Nous continuerons à renforcer les soins de première ligne en mettant l’accent sur la collaboration multidisciplinaire. Il faut d’ailleurs un nouveau cadre réglementaire pour ces pratiques multidisciplinaires en soins de première ligne. Le médecin généraliste reste un acteur central à cet égard. C’est pourquoi je veux aussi soutenir davantage la médecine générale. Je poursuis donc la politique déjà menée dans la législature précédente avec, entre autres, un soutien supplémentaire au New Deal et à la prise en charge psychologique dans les cabinets de médecine générale. Je veux aussi régler la question des postes de garde de médecine générale. Pour cela, je crois qu’il faut un nouveau cadre clair, avec des critères précis en ce qui concerne la qualité des soins et la disponibilité nécessaire. Le but est de trouver le juste équilibre entre l’accessibilité des soins urgents et nécessaires pour le patient, et la charge de travail et la qualité de vie pour les médecins généralistes. Le triage professionnel via le numéro de téléphone 1733 sera amélioré et déployé.

Comment envisagez-vous de contrôler le secteur pharmaceutique ?
Le gouvernement travaille actuellement à l’élaboration d’un cadre pluriannuel qui vise à limiter la croissance des dépenses dans les années à venir, ainsi qu’à prévoir les mesures qui devraient rétablir le budget de la santé. Il s’agit donc d’engagements avec l’industrie, mais les prescripteurs et les compagnies d’assurance auront aussi un rôle à jouer.

Près de quatre Belges francophones sur dix déclarent avoir renoncé à une prestation de santé pour des raisons financières en 20242. Quelles solutions préconisez-vous ?
Nous devons améliorer l’accessibilité des soins et leur accessibilité financière pour les groupes vulnérables. Une extension du système du tiers payant sera étudiée, avec des conditions techniques préalables et des mesures visant à accélérer les processus administratifs et à garantir la transparence vis-à-vis des patients et des organismes assureurs. Dans le cadre du maximum à facturer, on étudie comment son application peut être étendue, et comment le processus peut être accéléré.

Quelles mesures pour stimuler le conventionnement des médecins, des dentistes et des kinésithérapeutes ?
Le conventionnement est essentiel pour garantir la sécurité tarifaire aux patients. Il y a pour l’instant une tendance lourde au déconventionnement dans certains secteurs, pas dans tous. Le modèle de convention sera renforcé. Il est nécessaire, d’une part, d’encourager davantage le conventionnement en introduisant de nouvelles formes de flexibilité (par exemple, en instaurant des tarifs maximaux facultatifs pour certaines prestations spécifiques, comme c’est déjà le cas pour les dentistes). D’autre part, on doit décourager le déconventionnement. Les organisations professionnelles ont également un rôle à jouer dans le taux de conventionnement de leurs membres : il faut donc les inciter à faire de cette question une priorité. On n’a pas encore décidé comment, mais une chose est sûre : l’avantage relatif dont bénéficient les prestataires de soins qui font le choix de la convention sera renforcé.

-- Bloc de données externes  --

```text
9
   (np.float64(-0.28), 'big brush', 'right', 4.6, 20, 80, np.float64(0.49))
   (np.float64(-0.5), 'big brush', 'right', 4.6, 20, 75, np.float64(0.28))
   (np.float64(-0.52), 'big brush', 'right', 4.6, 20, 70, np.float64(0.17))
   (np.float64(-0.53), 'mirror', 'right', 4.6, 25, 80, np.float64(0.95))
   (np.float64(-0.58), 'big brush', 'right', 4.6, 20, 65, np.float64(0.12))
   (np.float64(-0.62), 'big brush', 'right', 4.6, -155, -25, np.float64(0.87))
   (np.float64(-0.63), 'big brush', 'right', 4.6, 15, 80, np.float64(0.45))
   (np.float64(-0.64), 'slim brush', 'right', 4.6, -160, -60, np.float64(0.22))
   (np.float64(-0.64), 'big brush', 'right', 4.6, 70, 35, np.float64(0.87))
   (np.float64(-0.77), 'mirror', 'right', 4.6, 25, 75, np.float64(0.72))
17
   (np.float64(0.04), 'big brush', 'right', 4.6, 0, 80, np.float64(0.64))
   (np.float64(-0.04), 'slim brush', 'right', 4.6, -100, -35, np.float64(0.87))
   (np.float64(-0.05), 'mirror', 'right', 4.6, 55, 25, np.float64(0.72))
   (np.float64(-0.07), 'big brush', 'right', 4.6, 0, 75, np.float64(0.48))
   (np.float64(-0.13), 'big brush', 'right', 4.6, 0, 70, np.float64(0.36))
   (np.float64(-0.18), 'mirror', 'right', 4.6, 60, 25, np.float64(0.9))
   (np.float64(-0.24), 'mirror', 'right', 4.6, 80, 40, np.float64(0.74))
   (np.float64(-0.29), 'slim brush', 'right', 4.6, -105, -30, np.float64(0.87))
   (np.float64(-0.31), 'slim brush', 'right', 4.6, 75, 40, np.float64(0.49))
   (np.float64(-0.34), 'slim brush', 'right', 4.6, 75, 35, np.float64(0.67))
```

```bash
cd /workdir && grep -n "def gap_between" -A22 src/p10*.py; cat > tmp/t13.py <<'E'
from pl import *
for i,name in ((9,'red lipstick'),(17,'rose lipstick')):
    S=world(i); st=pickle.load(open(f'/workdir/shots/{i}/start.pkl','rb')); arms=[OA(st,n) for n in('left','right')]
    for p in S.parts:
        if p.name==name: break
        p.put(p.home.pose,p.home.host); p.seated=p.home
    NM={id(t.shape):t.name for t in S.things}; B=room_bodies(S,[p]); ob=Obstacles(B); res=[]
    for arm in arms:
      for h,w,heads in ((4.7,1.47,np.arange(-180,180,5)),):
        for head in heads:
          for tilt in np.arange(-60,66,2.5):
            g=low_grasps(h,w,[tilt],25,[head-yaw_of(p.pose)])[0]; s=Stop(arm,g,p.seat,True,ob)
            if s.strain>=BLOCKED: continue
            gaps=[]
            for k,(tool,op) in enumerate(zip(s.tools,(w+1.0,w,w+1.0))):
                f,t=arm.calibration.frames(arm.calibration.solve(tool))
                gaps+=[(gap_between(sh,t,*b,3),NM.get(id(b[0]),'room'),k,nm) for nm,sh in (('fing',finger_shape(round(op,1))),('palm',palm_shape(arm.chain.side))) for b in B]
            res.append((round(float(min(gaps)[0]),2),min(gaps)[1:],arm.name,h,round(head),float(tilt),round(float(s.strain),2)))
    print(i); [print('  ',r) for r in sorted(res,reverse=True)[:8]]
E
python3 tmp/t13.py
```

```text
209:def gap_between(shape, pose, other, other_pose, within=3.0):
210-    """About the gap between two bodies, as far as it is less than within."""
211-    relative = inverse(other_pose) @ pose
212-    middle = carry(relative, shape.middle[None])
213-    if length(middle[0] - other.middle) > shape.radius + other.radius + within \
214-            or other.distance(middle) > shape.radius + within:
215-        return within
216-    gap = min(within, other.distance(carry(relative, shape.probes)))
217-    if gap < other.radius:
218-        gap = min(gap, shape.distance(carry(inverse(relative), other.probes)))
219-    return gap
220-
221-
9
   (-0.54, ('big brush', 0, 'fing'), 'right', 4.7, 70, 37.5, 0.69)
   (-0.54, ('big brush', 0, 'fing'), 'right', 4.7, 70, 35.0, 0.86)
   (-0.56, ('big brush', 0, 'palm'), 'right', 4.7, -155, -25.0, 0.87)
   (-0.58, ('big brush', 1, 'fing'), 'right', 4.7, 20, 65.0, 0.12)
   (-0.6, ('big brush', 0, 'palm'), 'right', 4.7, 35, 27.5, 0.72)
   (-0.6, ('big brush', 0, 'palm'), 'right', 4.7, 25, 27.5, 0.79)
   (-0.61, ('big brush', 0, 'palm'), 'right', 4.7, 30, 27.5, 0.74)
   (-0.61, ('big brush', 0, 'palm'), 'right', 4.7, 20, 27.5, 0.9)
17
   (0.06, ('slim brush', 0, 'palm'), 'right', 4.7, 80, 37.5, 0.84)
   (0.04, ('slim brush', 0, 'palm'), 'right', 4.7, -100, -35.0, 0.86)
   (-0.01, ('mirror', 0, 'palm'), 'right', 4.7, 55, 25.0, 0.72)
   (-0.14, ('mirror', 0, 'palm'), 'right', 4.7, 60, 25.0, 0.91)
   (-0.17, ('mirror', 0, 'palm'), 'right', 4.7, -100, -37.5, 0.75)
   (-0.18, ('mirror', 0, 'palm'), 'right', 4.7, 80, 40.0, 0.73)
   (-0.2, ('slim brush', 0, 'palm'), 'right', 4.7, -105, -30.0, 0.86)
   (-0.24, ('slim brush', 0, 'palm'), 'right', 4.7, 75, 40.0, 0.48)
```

Comment améliorer les conditions de travail des personnels soignants ?
Il faut améliorer les conditions de vie des soignants, et cela passe par plus de multidisciplinarité. Au sein d’une équipe de soins, une collaboration plus fluide permet une meilleure division du travail. Il faut que les soignants aient des échanges entre collègues, qu’ils apprennent les uns des autres et créent un réel esprit d’équipe autour des patients. En plus, cela améliorera la qualité des soins. Une meilleure répartition des tâches est une solution directe au problème de surmenage de certains soignants. En effet, elle permet que chacun fasse ce pour quoi il a été formé. À mes yeux, c’est la clé. Enfin, il faut continuer d’attirer les jeunes vers le secteur des soins, et pour cela, il faut revaloriser les métiers de soins et y créer des perspectives d’avenir et de carrières possibles.

 

 

 

  1. H. Jamart, J.-L. Belche, « New Deal pour la médecine générale, New Deal pour les maisons médicales ? », Santé conjuguée n° 103, juin 2023.
  2. Solidaris, Le report des soins de santé, 2024. www.institut-solidaris.be.